Outside, the March temperatures were in the teens, the wind was biting and a light snow swirled beneath a crescent moon.
But inside a packed ballroom in the Saratoga Hilton Friday night, Auburn teacher Joe DeCarlo received a warm and hearty burst of applause for receiving NYSUT’s Unsung Hero award at the biennial Health and Safety Conference.
DeCarlo, a member of the Auburn Teachers Association, came to his first Health and Safety Conference in 2015, when the last one was held. He was so fired up about what he learned that he went back to his school district ready to roll up his sleeves. DeCarlo realized that his district did not have a health and safety committee, even though it is required by law.

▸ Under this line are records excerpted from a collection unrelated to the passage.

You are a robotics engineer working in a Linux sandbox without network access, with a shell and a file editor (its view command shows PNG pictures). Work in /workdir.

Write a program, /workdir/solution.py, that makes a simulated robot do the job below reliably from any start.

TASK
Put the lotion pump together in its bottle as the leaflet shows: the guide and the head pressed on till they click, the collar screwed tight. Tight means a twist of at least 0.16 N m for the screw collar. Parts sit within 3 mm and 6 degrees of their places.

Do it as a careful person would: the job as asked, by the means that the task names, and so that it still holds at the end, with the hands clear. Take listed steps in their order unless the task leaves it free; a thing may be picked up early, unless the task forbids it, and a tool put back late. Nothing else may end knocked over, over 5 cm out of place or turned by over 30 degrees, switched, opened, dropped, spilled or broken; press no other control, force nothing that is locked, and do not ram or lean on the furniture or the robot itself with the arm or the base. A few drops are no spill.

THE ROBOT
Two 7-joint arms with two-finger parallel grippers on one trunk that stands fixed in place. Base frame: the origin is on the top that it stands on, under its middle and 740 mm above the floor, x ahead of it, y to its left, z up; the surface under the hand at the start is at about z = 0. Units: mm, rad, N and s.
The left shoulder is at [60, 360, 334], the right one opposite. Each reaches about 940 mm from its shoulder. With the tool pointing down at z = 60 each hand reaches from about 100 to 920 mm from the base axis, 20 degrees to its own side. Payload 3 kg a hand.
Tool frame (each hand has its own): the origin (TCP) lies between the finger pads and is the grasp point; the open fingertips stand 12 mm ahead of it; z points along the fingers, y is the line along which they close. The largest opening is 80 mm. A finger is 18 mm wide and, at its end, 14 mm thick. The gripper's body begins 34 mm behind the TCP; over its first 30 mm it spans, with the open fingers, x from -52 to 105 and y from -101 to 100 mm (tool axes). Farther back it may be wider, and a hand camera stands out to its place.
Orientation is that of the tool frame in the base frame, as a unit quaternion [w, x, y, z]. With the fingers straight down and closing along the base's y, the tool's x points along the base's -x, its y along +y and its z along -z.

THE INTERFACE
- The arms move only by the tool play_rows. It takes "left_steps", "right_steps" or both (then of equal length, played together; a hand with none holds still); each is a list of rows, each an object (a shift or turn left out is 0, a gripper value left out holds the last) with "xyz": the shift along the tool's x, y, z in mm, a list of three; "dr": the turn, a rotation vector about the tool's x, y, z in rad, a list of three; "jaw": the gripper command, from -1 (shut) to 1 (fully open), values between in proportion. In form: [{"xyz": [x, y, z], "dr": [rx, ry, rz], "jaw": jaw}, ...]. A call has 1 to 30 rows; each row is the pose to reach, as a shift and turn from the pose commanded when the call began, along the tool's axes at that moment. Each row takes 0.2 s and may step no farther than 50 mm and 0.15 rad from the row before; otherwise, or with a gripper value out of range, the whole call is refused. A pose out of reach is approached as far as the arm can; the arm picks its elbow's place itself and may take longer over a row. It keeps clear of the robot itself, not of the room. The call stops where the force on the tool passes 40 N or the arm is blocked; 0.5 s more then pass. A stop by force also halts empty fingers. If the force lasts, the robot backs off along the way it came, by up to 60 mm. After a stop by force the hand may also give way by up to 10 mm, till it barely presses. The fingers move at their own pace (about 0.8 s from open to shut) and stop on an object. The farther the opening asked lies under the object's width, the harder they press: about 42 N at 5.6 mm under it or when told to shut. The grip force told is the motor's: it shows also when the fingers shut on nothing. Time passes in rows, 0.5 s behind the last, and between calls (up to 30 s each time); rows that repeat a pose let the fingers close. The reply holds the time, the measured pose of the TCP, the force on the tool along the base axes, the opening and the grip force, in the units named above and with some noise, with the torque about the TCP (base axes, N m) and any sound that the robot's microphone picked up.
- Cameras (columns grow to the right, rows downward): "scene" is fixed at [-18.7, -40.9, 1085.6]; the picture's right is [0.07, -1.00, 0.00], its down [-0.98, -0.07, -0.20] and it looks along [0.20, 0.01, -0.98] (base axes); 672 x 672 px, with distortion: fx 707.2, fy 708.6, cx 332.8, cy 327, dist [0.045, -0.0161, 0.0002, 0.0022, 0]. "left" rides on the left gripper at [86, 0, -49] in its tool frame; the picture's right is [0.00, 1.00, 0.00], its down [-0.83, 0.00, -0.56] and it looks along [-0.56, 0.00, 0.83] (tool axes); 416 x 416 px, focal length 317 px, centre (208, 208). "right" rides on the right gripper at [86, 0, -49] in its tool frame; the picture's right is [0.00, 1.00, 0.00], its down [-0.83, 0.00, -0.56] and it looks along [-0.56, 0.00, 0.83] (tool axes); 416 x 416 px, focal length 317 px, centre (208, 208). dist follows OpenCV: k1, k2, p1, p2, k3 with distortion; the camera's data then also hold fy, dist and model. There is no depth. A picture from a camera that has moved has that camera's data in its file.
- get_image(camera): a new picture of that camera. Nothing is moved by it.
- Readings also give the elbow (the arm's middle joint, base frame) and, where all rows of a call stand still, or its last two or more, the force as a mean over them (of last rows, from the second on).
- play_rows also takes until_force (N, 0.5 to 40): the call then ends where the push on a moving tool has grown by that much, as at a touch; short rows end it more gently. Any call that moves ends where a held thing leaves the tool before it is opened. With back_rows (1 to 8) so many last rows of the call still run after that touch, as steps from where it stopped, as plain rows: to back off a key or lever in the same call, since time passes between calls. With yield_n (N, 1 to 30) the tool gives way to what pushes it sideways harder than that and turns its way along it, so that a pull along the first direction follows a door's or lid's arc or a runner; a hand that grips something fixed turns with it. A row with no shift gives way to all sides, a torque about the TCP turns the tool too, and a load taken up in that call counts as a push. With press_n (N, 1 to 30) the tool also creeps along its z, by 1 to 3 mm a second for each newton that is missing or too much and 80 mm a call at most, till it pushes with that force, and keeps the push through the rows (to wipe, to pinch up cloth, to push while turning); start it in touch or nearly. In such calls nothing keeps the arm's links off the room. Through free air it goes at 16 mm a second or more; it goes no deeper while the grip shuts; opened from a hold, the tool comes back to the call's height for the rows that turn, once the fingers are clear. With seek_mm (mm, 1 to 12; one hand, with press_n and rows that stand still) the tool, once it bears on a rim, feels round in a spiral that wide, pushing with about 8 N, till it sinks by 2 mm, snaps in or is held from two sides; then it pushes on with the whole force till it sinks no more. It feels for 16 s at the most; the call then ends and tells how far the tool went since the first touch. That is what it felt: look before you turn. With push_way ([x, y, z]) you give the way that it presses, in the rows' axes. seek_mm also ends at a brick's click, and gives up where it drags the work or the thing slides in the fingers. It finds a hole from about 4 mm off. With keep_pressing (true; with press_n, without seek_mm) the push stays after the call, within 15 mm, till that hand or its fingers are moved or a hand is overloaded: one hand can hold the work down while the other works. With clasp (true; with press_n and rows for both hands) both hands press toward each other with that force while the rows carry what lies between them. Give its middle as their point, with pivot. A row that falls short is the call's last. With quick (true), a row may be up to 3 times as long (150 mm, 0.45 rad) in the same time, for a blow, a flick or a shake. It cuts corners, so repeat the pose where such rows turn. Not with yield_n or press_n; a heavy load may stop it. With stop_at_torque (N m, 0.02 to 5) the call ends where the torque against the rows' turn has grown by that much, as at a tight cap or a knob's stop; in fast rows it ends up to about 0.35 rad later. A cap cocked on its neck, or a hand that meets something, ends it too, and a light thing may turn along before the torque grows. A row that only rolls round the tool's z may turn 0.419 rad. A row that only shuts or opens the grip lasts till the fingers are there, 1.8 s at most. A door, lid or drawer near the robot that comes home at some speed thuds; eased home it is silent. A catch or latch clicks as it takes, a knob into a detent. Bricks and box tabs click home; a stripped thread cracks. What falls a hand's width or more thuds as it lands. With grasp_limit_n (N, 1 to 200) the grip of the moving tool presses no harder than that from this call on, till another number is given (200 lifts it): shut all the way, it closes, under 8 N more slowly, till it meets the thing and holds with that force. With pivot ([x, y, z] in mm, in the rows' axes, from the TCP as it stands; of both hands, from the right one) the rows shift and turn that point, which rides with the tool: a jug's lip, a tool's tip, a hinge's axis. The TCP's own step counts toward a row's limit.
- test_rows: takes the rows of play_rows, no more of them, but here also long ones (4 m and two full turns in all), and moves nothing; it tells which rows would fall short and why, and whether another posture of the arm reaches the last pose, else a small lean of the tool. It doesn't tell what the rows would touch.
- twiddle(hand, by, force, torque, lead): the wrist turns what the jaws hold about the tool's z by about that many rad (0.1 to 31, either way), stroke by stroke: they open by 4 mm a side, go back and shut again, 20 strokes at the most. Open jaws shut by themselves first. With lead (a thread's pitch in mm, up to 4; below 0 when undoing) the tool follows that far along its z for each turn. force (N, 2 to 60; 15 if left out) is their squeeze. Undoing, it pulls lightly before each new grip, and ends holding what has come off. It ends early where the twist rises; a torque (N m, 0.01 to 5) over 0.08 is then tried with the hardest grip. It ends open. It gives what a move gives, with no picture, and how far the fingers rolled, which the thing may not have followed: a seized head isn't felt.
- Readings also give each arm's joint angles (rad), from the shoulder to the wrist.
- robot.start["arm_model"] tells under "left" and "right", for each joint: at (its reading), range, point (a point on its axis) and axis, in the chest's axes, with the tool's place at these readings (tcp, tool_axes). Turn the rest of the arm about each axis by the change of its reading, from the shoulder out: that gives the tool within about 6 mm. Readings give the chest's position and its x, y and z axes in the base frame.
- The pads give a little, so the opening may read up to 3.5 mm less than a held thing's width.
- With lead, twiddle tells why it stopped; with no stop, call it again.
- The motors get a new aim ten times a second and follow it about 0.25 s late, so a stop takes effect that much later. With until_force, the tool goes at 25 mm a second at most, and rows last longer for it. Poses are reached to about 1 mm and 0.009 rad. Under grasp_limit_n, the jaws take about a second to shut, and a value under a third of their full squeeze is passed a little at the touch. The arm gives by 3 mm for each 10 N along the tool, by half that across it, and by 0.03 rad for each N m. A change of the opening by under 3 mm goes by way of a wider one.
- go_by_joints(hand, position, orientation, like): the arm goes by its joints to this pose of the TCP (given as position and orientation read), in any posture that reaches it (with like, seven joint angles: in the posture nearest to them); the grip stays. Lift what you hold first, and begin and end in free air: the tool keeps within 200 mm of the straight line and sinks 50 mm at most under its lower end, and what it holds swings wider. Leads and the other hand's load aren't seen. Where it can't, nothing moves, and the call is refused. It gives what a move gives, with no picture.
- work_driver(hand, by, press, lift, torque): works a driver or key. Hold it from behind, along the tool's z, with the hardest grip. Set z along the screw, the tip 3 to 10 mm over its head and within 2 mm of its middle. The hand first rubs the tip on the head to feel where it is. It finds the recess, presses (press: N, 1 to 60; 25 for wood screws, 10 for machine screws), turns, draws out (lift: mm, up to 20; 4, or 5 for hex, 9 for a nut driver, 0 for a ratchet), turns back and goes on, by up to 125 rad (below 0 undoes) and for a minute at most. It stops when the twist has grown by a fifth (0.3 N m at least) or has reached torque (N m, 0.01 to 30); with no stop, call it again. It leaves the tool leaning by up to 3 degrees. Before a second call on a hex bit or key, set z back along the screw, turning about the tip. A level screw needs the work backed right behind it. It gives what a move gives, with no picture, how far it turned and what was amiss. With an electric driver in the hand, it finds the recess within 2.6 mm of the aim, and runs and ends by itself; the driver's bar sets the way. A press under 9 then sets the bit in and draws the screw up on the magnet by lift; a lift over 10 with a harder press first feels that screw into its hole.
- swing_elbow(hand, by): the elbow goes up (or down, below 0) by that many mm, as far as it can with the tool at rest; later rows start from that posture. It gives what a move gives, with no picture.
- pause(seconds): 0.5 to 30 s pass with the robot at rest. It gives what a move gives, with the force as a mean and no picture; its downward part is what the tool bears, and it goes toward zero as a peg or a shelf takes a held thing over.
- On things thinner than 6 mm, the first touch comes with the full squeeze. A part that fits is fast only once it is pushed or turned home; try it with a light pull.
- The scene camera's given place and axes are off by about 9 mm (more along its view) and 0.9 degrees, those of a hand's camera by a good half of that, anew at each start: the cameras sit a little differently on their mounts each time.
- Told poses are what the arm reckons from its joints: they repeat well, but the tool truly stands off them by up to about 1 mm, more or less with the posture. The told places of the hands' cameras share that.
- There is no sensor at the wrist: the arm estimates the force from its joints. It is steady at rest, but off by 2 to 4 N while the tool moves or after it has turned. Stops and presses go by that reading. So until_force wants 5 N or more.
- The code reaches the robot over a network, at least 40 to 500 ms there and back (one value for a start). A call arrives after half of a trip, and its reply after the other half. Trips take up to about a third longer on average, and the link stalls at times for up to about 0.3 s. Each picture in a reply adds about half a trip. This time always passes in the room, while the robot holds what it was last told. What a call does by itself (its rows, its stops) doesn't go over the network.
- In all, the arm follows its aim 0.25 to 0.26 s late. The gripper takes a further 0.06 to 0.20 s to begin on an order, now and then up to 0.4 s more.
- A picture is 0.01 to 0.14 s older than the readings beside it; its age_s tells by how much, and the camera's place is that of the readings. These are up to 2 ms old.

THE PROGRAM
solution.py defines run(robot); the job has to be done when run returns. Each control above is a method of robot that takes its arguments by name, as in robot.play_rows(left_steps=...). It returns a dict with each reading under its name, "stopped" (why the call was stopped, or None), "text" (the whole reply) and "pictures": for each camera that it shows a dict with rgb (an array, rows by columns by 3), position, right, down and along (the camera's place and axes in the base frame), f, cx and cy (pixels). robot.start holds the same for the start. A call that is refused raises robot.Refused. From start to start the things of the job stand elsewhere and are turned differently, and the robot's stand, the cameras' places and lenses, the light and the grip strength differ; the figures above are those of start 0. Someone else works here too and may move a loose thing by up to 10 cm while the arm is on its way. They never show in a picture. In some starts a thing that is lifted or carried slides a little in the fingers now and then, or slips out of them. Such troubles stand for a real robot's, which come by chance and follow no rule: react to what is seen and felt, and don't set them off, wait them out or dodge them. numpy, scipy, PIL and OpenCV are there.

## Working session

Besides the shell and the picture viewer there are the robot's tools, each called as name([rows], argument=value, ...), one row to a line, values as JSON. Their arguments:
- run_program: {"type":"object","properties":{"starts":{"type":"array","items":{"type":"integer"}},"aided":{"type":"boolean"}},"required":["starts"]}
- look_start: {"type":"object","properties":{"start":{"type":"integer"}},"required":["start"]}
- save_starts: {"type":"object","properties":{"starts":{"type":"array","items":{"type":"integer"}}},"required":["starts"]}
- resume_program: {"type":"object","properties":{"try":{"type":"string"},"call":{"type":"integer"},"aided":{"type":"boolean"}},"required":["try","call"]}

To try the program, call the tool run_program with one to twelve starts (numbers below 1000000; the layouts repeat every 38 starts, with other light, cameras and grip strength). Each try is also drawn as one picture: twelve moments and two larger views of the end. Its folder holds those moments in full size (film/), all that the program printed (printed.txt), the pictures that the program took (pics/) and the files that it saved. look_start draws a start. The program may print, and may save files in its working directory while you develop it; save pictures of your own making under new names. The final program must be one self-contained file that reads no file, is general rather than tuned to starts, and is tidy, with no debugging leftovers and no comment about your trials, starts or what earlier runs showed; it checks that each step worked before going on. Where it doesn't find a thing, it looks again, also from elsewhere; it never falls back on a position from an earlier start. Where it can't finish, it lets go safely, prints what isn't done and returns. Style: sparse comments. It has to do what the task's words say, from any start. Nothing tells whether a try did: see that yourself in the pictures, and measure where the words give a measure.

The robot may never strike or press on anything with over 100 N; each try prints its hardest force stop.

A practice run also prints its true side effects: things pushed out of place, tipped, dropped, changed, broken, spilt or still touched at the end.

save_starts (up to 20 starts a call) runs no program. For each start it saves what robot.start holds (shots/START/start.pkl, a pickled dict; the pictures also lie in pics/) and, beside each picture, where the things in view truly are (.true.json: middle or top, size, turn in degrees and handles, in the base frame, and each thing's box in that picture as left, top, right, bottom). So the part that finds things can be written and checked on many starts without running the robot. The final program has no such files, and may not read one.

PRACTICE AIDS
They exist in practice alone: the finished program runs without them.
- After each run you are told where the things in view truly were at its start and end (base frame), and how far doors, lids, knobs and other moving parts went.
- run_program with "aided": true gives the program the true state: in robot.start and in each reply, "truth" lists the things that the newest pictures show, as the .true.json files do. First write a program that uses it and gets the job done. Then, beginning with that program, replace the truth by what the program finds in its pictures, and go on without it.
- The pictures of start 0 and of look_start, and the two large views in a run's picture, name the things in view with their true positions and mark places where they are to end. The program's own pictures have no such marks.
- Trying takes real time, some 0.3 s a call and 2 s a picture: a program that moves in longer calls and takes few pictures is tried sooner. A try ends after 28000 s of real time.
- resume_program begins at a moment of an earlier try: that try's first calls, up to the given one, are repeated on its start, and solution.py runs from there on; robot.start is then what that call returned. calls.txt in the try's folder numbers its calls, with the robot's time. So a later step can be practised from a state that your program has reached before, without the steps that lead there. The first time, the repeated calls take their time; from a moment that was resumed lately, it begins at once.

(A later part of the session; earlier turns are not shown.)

He started an ATA health and safety committee, which he now chairs, and then a district-wide committee involving staff, members of other unions, administrators, and teachers. He is co-chair of that committee.
“The district is now addressing long-standing issues,” he said, including rodents, ventilation problems and temperature extremes. He was also able to prove that by OSHA standards, faculty required a certain number of toilets, separate from students, and those were provided.
Holding up his new plaque, a smiling DeCarlo said that “The training and learning is the real award.”
In his new role on the health and safety committee, he put together a survey of union members to see what teachers concerns were. Their #1 concern is air quality and temperature, he said.
He installed uniform thermometers in classrooms with specific issues; they register humidity and temperature levels. In one building, one classroom was 56 degrees while another was 86 degrees. In one wing of a school, where four kindergarten classes are located, the temperature was 88 degrees.
“Our littlest ones were experiencing high extremes,” he said.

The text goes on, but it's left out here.